2020-04-16

Hibernate JPA @OneToOne Example

@OneToOne

The @OneToOne annotation is used to specify a one-to-one database relationship.

OneToOne specifies a single-valued association to another entity that has one-to-one multiplicity. It is not normally necessary to specify the associated target entity explicitly since it can usually be inferred from the type of the object being referenced. If the relationship is bidirectional, the non-owning side must use the mappedBy element of the OneToOne annotation to specify the relationship field or property of the owning side.
The OneToOne annotation may be used within an embeddable class to specify a relationship from the embeddable class to an entity class.

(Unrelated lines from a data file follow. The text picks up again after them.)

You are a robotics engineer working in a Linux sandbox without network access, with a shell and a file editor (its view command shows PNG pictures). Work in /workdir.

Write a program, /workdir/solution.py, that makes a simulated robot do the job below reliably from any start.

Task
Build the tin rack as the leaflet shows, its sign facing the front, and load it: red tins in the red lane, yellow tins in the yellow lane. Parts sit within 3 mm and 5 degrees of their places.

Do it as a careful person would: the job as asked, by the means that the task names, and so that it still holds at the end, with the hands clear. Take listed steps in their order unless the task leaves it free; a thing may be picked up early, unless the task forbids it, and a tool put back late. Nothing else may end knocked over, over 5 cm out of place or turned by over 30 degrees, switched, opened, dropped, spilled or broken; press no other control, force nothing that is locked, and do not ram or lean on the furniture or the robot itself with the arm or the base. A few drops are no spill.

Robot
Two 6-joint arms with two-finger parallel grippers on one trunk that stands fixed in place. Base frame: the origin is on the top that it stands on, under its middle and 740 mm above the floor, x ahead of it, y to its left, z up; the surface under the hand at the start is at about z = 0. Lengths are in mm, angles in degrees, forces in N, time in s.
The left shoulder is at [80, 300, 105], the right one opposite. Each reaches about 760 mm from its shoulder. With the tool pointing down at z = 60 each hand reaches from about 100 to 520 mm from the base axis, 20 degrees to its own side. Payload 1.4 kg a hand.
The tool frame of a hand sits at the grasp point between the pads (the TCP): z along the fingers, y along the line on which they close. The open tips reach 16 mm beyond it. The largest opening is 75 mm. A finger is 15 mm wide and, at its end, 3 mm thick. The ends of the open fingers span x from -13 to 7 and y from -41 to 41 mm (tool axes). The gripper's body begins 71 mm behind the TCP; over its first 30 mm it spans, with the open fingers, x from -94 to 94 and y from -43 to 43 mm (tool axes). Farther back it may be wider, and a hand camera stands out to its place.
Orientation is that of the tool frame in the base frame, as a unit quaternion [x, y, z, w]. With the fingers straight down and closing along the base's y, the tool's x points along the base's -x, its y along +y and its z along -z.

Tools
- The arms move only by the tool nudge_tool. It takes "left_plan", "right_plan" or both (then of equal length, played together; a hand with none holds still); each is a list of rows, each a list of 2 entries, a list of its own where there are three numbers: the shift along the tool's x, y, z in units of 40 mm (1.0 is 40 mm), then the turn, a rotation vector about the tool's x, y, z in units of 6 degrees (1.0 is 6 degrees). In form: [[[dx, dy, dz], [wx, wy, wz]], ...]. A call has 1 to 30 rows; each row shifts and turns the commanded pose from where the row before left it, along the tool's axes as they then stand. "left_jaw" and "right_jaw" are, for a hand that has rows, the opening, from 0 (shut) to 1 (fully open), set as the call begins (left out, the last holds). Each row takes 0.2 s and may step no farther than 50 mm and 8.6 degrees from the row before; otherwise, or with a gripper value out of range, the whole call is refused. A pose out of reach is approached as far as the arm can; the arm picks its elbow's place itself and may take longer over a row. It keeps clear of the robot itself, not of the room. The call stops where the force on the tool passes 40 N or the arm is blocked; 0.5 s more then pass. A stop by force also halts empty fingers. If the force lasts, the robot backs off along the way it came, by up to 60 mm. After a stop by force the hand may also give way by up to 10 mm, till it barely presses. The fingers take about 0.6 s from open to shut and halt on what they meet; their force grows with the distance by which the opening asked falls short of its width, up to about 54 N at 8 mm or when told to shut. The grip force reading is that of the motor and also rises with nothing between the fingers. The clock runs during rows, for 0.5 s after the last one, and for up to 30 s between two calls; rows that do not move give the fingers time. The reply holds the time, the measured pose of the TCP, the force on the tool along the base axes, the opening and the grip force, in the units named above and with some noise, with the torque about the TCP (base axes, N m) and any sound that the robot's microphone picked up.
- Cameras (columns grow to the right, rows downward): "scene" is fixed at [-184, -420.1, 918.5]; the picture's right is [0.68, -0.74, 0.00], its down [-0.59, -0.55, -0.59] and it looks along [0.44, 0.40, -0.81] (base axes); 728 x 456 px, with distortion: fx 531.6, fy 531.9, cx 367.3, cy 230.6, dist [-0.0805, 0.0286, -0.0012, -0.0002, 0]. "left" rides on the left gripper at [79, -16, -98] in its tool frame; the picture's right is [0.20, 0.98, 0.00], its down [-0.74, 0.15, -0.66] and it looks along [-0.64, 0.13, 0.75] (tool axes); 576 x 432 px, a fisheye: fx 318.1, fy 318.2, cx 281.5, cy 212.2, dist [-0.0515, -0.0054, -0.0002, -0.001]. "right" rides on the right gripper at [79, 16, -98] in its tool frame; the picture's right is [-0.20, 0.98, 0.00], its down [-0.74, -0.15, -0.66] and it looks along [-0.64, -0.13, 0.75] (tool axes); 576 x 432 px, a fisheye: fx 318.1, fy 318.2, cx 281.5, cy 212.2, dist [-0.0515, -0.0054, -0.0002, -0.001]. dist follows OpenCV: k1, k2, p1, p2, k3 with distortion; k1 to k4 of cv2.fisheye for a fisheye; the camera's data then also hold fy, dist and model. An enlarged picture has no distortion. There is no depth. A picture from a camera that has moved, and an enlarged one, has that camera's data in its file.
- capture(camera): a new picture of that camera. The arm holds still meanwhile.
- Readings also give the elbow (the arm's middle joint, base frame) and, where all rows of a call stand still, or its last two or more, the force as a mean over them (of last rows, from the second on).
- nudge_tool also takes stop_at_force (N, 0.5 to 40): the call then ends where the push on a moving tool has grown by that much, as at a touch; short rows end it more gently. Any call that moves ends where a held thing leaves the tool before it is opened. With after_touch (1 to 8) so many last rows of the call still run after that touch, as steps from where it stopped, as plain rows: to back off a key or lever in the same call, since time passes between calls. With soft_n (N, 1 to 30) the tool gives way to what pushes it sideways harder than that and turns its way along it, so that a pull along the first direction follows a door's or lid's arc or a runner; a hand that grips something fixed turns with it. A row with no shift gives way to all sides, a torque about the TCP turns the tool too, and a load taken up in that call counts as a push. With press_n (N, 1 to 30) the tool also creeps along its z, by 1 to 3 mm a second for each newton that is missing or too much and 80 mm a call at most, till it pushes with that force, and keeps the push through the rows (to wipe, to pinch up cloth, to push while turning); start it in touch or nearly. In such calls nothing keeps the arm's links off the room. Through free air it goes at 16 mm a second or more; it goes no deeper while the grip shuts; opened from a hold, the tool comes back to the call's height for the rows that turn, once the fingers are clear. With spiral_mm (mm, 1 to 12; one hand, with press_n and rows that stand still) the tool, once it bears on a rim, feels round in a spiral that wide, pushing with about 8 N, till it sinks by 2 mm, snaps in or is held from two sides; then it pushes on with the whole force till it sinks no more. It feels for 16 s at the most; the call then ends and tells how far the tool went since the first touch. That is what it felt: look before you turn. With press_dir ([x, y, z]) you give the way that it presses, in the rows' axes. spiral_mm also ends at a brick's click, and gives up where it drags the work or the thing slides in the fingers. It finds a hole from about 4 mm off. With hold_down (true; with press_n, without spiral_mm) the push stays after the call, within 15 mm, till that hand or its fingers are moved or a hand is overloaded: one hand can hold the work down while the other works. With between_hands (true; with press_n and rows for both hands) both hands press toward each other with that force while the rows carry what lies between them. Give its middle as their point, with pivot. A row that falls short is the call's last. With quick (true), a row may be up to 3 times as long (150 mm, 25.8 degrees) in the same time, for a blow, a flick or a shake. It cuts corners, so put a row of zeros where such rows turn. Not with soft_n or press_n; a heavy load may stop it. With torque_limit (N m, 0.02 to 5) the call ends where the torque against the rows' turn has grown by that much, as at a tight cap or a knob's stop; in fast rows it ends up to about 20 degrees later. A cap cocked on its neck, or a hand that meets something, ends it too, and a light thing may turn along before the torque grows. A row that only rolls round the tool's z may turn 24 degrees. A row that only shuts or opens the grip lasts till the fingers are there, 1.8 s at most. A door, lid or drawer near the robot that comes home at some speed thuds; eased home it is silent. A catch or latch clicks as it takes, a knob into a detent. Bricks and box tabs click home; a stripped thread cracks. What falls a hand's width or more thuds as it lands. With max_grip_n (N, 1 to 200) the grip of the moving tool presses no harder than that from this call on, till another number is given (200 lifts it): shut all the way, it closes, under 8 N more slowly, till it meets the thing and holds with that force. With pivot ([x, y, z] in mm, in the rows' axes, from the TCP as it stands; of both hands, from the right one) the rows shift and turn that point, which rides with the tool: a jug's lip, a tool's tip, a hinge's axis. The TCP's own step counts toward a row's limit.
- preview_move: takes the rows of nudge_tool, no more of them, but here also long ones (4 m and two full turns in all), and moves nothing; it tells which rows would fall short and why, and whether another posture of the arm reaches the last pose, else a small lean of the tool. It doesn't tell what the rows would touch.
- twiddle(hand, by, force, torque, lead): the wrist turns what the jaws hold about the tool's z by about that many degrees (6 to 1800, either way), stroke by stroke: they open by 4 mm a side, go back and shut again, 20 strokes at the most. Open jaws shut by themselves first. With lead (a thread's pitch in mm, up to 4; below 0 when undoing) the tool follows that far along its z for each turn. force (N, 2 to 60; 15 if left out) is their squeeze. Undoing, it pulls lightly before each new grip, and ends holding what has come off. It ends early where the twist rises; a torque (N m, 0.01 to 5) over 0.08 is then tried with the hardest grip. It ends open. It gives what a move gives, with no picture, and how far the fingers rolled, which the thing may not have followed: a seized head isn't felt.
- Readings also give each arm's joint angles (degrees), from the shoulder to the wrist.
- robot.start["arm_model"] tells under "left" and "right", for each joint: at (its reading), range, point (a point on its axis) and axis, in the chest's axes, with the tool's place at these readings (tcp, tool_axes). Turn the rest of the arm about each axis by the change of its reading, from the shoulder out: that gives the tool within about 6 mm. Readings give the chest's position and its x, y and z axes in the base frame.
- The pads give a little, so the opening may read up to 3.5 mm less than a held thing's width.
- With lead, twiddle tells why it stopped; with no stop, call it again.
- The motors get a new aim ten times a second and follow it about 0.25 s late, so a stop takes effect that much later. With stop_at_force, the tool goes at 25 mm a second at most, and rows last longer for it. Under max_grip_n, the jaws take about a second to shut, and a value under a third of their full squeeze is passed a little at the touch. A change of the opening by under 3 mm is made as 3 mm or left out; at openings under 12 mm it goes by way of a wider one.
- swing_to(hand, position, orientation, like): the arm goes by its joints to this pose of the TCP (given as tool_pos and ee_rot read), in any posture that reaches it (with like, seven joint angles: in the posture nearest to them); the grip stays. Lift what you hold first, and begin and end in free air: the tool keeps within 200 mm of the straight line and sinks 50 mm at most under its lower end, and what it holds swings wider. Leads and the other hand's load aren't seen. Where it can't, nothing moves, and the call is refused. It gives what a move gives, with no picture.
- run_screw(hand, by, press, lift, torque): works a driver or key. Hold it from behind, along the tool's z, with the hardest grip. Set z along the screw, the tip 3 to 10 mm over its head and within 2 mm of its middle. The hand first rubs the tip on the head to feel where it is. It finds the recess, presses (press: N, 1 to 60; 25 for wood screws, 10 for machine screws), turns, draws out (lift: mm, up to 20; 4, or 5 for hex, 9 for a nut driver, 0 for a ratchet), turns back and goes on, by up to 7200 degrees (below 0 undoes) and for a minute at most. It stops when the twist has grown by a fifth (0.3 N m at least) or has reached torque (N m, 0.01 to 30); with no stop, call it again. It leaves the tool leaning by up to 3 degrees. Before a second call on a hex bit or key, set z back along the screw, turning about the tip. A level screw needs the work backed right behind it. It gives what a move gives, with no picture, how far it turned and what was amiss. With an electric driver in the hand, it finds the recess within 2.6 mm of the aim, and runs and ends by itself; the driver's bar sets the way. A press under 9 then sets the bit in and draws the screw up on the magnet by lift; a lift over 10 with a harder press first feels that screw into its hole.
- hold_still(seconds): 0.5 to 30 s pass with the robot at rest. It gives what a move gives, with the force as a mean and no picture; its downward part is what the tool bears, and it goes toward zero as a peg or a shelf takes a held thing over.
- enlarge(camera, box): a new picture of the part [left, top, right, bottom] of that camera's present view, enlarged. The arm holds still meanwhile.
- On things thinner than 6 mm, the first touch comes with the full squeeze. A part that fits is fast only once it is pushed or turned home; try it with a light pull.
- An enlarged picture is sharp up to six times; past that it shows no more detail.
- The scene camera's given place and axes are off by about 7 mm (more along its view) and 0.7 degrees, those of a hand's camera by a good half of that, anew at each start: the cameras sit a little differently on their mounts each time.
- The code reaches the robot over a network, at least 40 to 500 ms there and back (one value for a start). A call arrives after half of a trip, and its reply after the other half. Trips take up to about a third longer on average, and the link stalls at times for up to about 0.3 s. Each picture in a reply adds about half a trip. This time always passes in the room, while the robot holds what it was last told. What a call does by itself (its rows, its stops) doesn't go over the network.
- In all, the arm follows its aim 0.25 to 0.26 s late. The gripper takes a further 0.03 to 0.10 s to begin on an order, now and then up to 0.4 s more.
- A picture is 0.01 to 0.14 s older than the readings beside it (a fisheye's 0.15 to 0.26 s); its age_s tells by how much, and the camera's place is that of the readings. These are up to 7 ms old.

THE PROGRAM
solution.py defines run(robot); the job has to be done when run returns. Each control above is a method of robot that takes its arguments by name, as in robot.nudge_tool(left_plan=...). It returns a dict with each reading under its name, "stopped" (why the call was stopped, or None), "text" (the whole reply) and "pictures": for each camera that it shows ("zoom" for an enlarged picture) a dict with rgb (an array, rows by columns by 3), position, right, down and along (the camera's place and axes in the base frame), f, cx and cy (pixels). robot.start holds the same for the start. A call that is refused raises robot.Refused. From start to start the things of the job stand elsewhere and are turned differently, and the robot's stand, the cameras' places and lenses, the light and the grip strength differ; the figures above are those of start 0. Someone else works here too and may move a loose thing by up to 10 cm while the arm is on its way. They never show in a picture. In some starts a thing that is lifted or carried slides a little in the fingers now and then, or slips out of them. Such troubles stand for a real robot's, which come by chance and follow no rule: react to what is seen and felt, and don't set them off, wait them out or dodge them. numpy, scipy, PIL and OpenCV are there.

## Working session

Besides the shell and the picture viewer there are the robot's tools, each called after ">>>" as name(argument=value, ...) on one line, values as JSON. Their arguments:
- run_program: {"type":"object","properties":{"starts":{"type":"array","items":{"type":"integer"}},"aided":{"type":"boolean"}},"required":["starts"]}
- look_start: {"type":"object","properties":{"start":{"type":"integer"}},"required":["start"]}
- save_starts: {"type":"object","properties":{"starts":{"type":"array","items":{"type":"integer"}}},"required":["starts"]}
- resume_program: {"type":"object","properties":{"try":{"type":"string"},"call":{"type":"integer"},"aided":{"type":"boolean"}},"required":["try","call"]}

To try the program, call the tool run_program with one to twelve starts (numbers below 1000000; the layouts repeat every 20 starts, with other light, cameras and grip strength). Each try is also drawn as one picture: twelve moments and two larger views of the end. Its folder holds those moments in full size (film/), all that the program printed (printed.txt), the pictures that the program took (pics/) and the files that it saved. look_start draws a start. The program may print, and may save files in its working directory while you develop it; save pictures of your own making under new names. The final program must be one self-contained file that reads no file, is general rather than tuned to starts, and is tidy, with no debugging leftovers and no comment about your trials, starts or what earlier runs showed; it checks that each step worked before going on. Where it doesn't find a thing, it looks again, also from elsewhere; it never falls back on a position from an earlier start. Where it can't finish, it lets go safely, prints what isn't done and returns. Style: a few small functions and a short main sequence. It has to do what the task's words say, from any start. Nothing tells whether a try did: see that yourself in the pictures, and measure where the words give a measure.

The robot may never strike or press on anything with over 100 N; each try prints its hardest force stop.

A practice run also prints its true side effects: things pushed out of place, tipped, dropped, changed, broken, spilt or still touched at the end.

If the relationship is bidirectional and the entity containing the embeddable class is on the owning side of the relationship, the non-owning side must use the mappedBy element of the OneToOne annotation to specify the relationship field or property of the embeddable class. The dot (".") notation syntax must be used in the mappedBy element to indicate the relationship attribute within the embedded attribute. The value of each identifier used with the dot notation is the name of the respective embedded field or property.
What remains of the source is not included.